The problem is that, although these GNSS jammers or PPDs (Personal Privacy Devices) are low power, GNSS signals are even lower power.One PPD powered by a 12 V car cigarette lighter socket is powerful enough to knock out GNSS signals in a radius of several hundred metres. With the increasing use of GPS trackers for insurance or road tolling, the number of jamming incidents has increased significantly in recent years.
A report from the Homeland Infrastructure Threat and Risk Analysis Center (HITRAC) of the Department of Homeland Security (DHS) documented the case at Newark Liberty Airport in 2011 where a PPD caused harmful interference on the new GPS-based landing assistance system. Subsequent monitoring has since confirmed an average of 5 interference events per day. According to the report, PPDs are considered to be among the 3 biggest threats for GPS/GNSS disruption.

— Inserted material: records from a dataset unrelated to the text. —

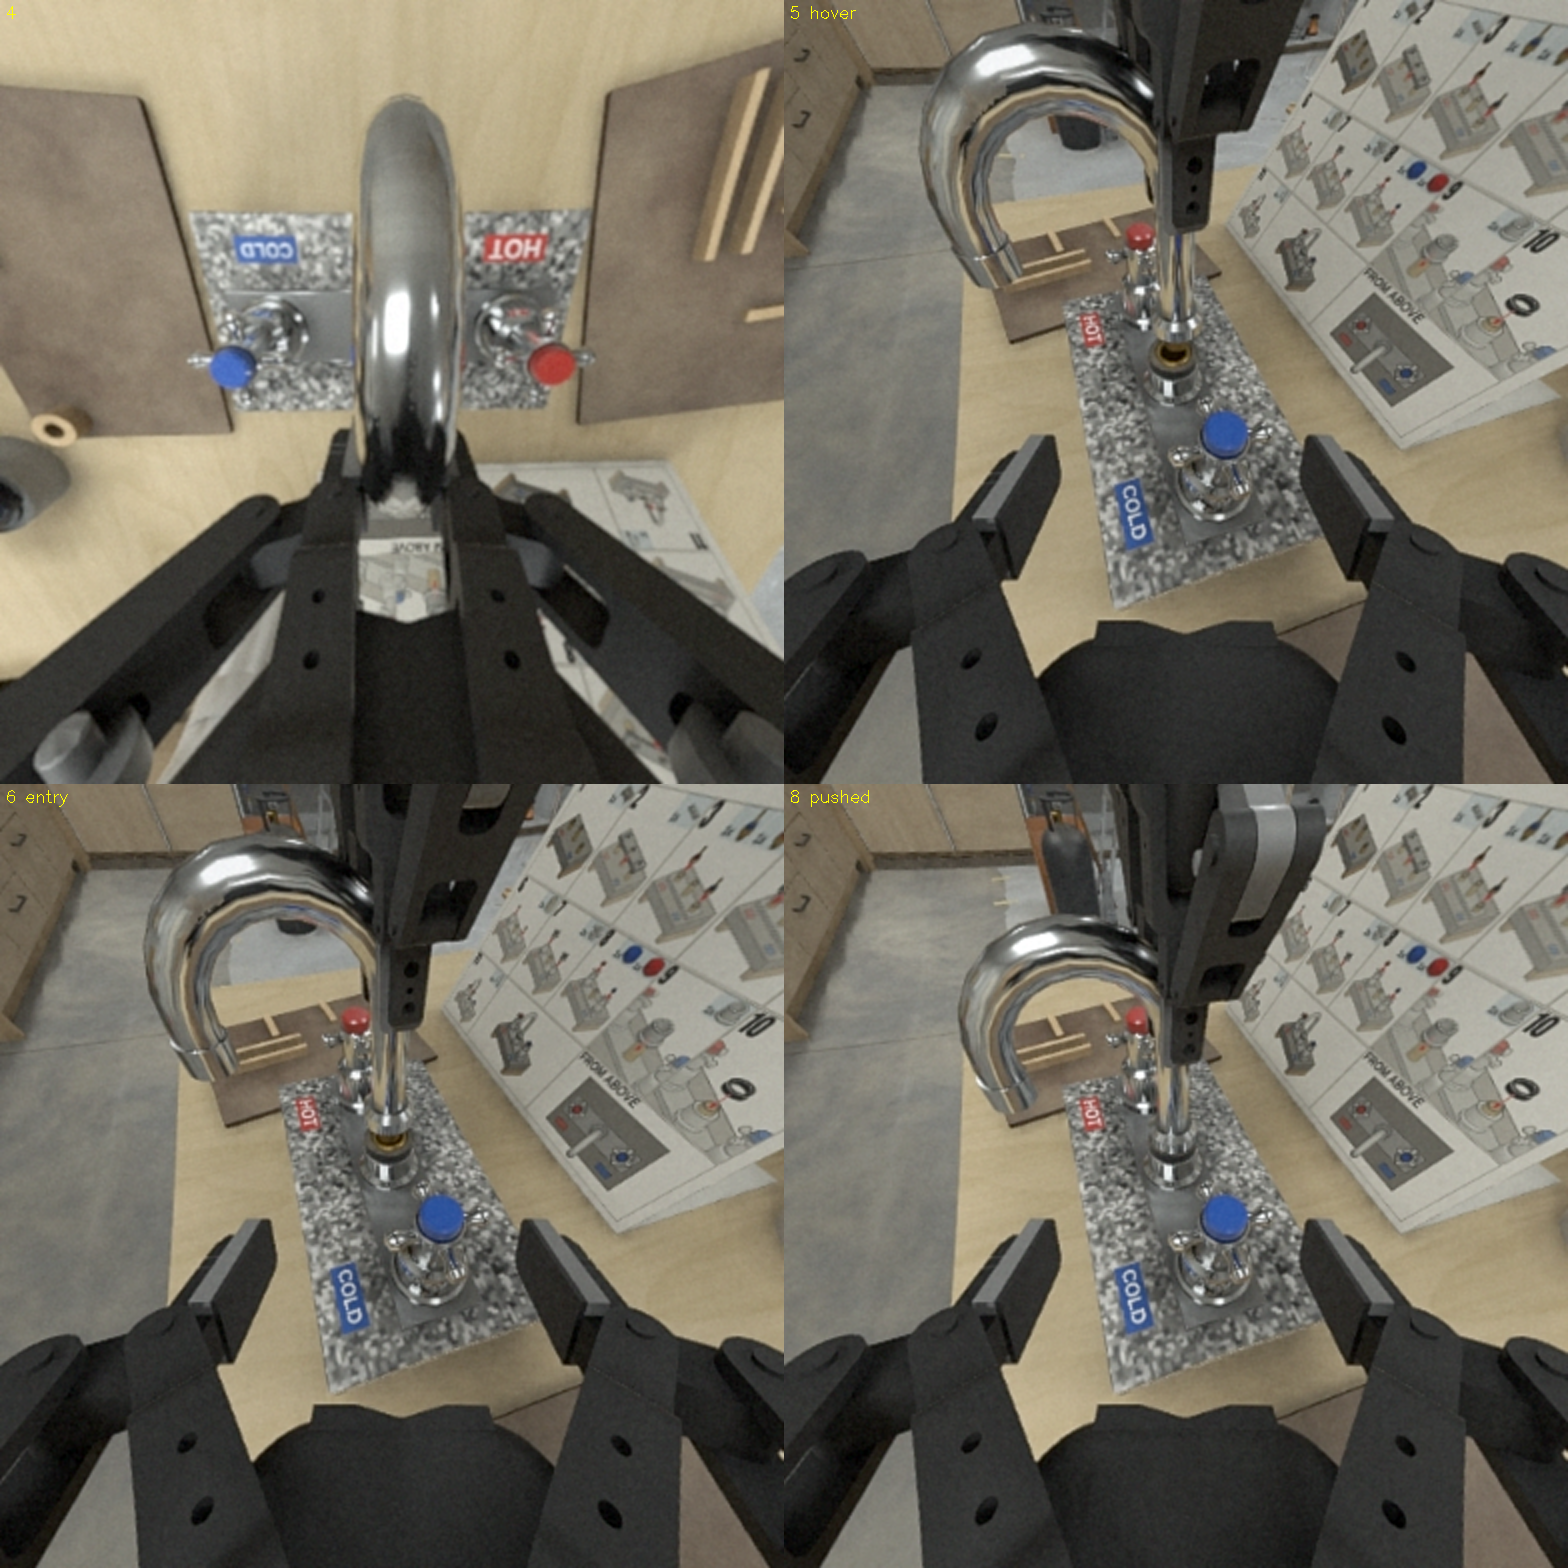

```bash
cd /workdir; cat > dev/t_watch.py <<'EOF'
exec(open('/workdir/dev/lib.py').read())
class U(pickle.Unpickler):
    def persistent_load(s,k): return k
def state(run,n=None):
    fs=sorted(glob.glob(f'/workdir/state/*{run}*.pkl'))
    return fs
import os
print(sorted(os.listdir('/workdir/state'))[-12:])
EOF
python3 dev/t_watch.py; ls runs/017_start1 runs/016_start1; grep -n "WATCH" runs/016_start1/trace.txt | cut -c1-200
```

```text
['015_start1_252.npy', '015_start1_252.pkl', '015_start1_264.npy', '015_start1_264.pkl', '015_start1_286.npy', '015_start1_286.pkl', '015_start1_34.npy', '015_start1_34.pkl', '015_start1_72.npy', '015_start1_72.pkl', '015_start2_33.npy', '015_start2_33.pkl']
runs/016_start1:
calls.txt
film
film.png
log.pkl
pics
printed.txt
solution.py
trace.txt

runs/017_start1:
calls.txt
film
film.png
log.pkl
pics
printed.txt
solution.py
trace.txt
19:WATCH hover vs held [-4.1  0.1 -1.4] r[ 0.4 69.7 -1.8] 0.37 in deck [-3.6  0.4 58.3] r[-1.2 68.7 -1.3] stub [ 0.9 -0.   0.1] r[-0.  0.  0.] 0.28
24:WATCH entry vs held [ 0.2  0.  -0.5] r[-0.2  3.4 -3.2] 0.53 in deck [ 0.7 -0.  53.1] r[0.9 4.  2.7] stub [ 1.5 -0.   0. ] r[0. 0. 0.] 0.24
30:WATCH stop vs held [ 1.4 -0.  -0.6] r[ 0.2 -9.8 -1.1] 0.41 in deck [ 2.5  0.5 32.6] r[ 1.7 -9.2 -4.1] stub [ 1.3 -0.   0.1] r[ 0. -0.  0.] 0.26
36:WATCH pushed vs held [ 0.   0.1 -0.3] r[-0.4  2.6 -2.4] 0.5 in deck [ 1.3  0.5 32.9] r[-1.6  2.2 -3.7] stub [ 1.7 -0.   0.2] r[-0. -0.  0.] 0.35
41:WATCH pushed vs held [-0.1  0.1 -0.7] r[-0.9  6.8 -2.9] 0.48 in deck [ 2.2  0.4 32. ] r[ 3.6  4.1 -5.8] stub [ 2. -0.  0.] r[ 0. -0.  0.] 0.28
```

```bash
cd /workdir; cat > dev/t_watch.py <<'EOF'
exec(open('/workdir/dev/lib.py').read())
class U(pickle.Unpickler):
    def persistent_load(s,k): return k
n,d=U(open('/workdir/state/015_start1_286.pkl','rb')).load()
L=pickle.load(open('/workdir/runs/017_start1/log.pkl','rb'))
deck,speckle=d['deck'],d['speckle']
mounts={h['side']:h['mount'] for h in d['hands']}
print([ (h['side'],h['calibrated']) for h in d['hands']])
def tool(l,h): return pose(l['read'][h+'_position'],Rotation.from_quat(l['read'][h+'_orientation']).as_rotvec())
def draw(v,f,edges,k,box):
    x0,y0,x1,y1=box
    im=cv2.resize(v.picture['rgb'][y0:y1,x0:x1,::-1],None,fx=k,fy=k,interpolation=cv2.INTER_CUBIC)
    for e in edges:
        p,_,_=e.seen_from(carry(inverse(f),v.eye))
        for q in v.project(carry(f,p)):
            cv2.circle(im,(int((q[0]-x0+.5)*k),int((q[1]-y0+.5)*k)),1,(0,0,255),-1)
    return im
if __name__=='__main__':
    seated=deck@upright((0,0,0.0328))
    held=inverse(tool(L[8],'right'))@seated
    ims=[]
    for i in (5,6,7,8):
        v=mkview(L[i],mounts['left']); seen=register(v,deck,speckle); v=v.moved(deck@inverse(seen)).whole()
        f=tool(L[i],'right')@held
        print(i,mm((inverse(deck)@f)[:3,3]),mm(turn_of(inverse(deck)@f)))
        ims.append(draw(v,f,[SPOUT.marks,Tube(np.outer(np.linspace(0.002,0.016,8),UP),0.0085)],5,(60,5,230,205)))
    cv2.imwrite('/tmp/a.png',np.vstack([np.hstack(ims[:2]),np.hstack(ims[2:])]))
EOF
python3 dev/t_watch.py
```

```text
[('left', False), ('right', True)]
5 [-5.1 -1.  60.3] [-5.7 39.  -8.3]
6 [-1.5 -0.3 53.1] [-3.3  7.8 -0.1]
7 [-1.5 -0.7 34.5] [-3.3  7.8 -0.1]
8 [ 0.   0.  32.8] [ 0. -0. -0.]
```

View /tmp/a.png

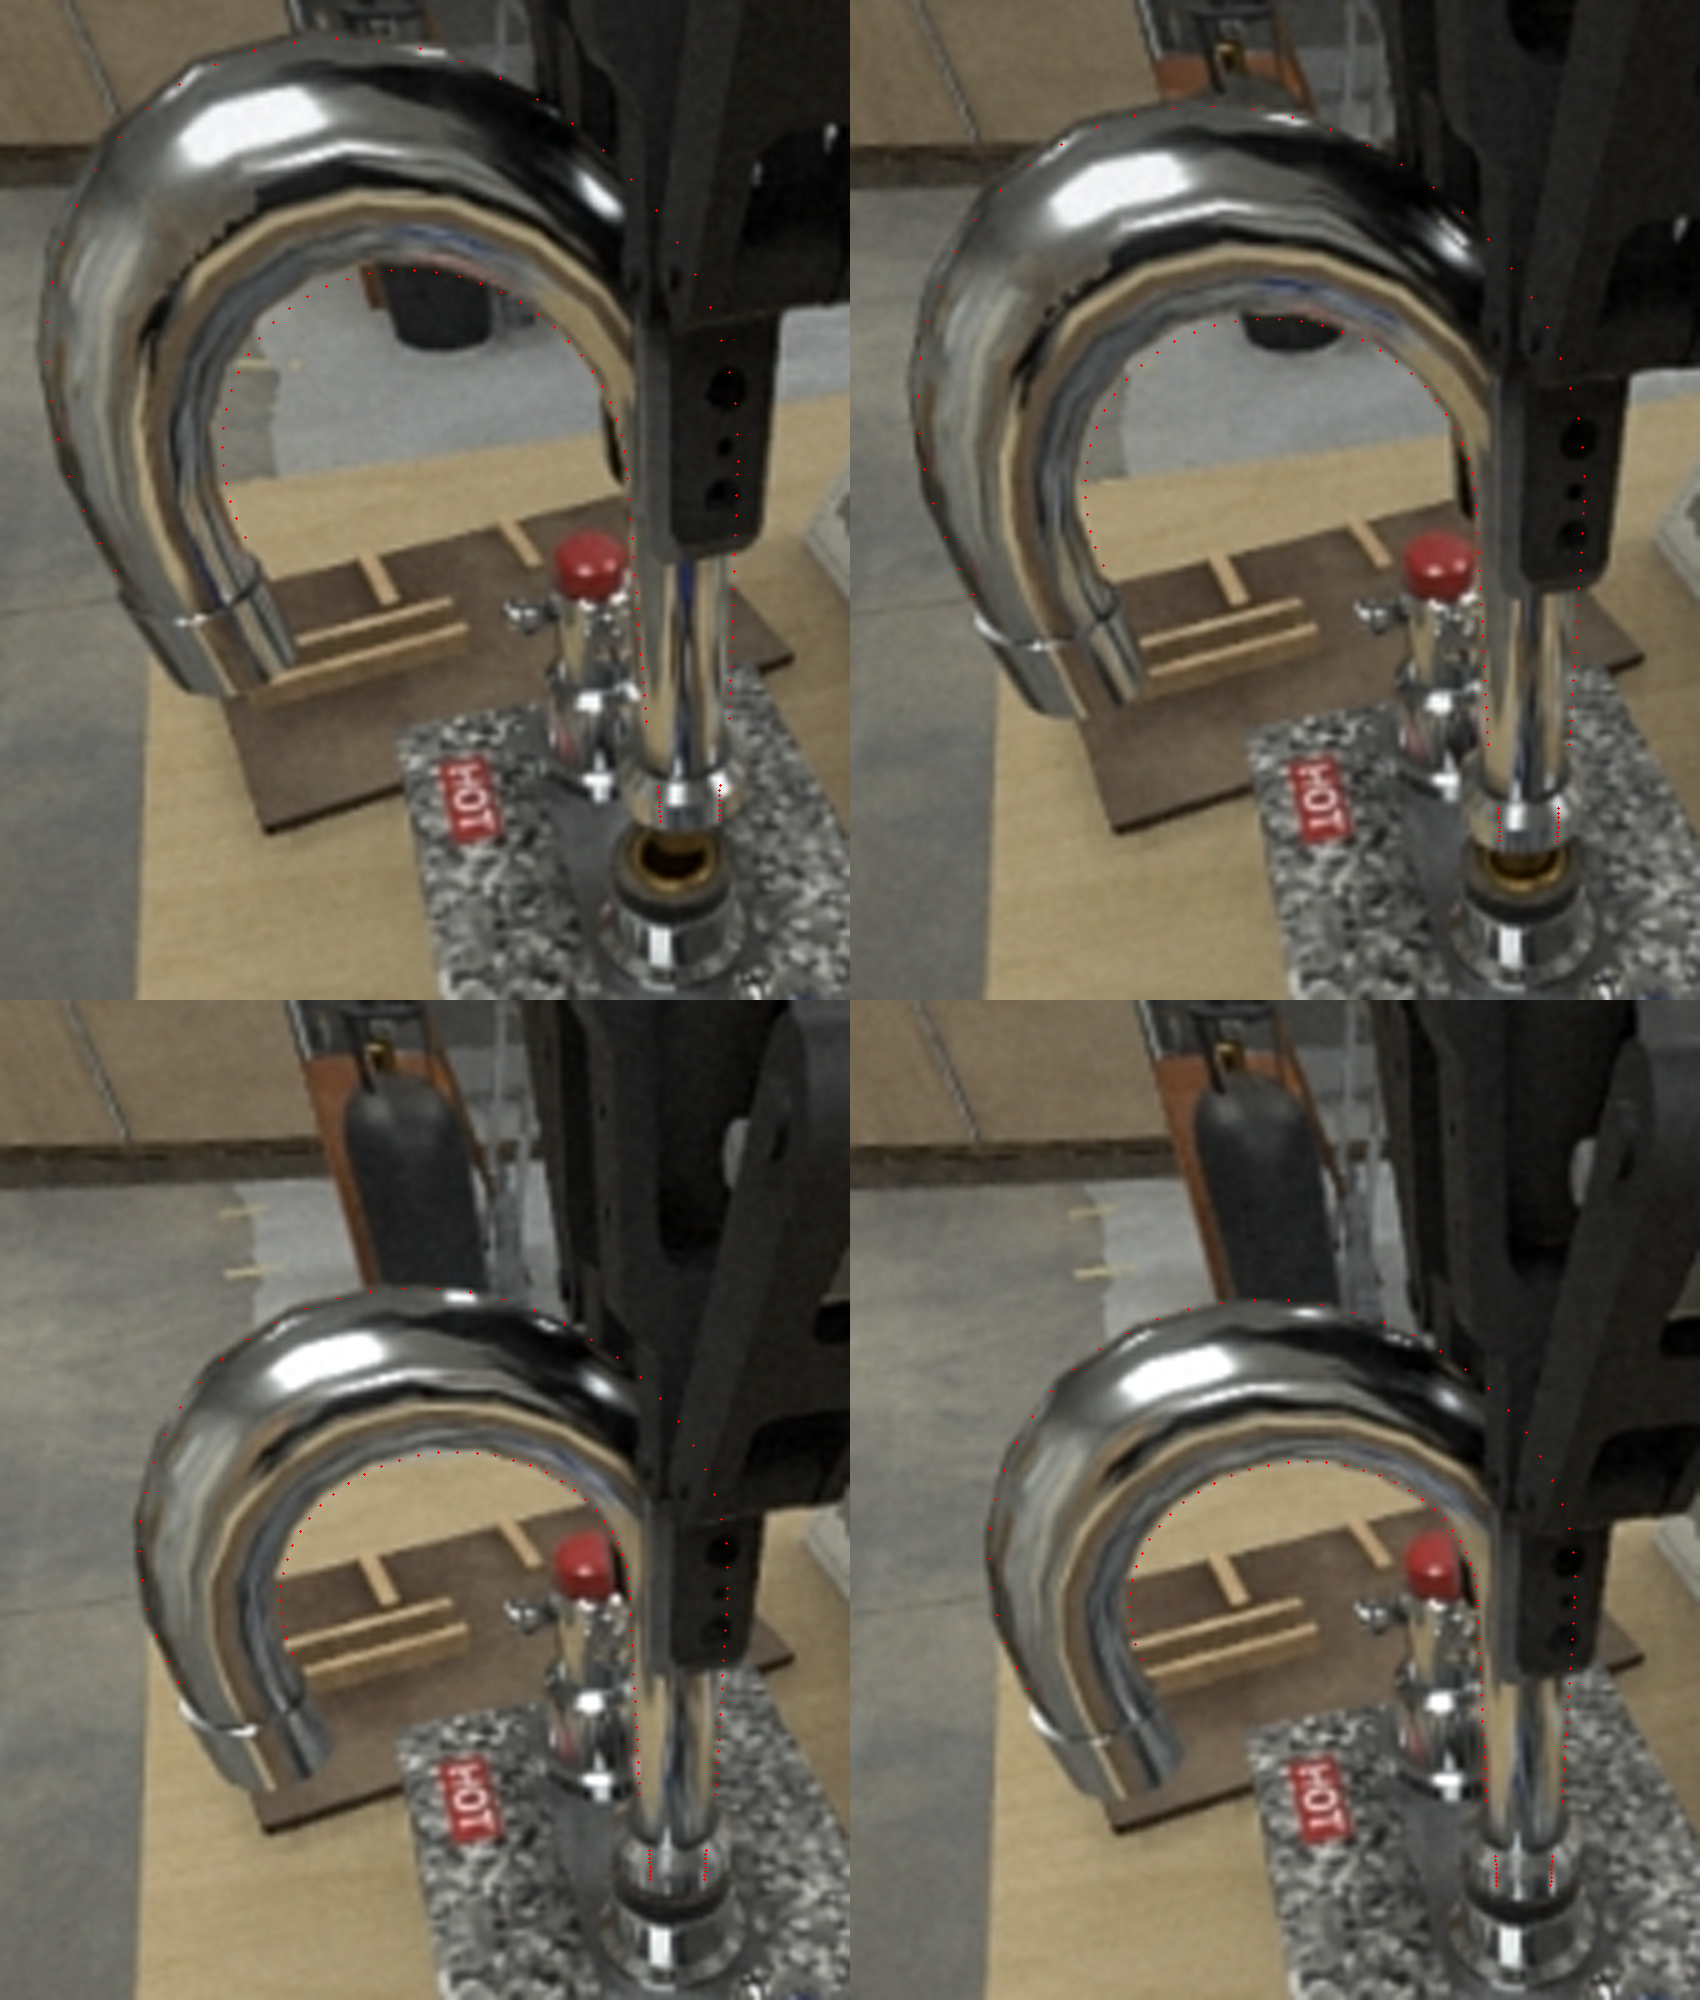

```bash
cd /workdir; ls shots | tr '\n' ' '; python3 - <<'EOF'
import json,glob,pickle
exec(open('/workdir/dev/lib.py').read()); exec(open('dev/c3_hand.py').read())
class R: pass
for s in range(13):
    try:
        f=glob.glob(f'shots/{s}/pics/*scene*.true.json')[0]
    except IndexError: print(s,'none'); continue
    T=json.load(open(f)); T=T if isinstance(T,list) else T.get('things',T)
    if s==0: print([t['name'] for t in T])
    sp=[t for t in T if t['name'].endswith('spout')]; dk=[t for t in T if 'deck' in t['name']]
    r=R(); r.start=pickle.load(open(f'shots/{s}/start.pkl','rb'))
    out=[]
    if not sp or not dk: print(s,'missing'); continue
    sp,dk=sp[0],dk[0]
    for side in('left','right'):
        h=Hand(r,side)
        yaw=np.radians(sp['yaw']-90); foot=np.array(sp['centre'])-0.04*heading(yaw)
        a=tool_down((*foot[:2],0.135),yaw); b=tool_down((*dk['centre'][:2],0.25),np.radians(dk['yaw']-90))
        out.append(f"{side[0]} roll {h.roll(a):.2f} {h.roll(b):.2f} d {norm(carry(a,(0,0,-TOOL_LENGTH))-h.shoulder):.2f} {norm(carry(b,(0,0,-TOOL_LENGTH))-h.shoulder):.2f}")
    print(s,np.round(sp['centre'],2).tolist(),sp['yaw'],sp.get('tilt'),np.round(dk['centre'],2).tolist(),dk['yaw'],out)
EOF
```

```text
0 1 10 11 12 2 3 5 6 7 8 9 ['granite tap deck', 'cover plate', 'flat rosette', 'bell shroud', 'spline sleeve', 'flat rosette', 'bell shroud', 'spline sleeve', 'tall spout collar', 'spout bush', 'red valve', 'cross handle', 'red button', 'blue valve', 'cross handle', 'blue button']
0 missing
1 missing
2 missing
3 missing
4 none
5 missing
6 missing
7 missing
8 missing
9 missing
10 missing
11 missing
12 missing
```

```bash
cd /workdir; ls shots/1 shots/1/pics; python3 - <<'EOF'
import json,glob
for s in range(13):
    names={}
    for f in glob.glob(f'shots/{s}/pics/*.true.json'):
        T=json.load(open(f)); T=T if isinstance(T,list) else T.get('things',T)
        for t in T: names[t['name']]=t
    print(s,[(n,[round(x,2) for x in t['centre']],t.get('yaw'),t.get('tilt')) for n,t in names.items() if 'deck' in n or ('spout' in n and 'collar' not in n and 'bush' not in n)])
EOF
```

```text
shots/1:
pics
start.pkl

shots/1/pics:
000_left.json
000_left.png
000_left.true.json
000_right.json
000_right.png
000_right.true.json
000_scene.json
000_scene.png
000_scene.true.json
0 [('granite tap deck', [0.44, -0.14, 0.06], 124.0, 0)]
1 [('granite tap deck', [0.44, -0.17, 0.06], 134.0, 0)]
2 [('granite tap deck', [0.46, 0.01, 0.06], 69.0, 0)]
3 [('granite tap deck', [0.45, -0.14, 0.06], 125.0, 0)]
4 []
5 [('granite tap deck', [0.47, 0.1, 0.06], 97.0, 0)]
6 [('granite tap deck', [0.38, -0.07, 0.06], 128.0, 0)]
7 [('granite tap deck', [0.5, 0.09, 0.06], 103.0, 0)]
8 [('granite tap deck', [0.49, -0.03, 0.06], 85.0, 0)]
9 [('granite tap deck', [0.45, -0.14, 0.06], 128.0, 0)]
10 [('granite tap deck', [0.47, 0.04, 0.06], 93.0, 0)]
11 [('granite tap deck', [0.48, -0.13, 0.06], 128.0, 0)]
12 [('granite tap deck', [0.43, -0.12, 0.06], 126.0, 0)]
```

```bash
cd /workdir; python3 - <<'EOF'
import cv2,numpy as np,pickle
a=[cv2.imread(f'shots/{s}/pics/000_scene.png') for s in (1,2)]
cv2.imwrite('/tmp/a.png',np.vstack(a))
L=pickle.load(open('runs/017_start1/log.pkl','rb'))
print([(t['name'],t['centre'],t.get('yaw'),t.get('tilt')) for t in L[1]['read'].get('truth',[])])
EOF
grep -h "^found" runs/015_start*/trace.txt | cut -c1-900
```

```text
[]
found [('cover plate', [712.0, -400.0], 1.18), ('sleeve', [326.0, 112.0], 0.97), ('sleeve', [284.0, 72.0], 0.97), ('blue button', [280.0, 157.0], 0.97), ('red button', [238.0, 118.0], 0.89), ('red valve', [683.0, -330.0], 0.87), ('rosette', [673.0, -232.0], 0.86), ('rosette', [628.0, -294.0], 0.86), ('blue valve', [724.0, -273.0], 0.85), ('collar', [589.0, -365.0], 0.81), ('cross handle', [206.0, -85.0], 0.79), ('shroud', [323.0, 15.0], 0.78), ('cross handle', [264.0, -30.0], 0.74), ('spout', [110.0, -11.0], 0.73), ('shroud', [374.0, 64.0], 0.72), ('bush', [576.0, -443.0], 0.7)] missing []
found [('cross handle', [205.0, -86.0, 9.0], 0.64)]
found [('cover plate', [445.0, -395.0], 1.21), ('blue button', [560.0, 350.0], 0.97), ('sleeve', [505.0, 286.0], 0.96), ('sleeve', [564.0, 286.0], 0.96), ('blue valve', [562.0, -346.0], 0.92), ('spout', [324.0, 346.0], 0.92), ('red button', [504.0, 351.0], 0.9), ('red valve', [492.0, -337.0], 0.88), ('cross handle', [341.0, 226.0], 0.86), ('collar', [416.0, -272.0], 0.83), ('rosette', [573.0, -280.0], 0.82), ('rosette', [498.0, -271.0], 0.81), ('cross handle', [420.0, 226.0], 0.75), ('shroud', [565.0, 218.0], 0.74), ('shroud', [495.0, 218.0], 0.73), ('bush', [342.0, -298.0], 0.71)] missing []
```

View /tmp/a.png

GNSS is more than positioning
GNSS applications have long surpassed positioning. GNSS has established itself as part of the critical infrastructure in areas as diverse as cellular communication, where providers use GPS time to manage communications between mobiles phone and phone towers, to banks and stock markets who use GPS to time-stamp their transactions to help prevent fraud.
The effect of Personal Privacy Devices on GNSS signals
Most cheap in-car PPDs transmit a chirp signal which is a signal that changes frequency rapidly over time. In this way, a signal with a rather narrow bandwidth can cover large swathes of the GNSS spectrum. Figure 2 shows the effect of the signal from a chirp jammer on the GPS L1 band. The region between 1565 and 1585 MHz is dominated by the jammer effectively swamping the GPS L1 signal.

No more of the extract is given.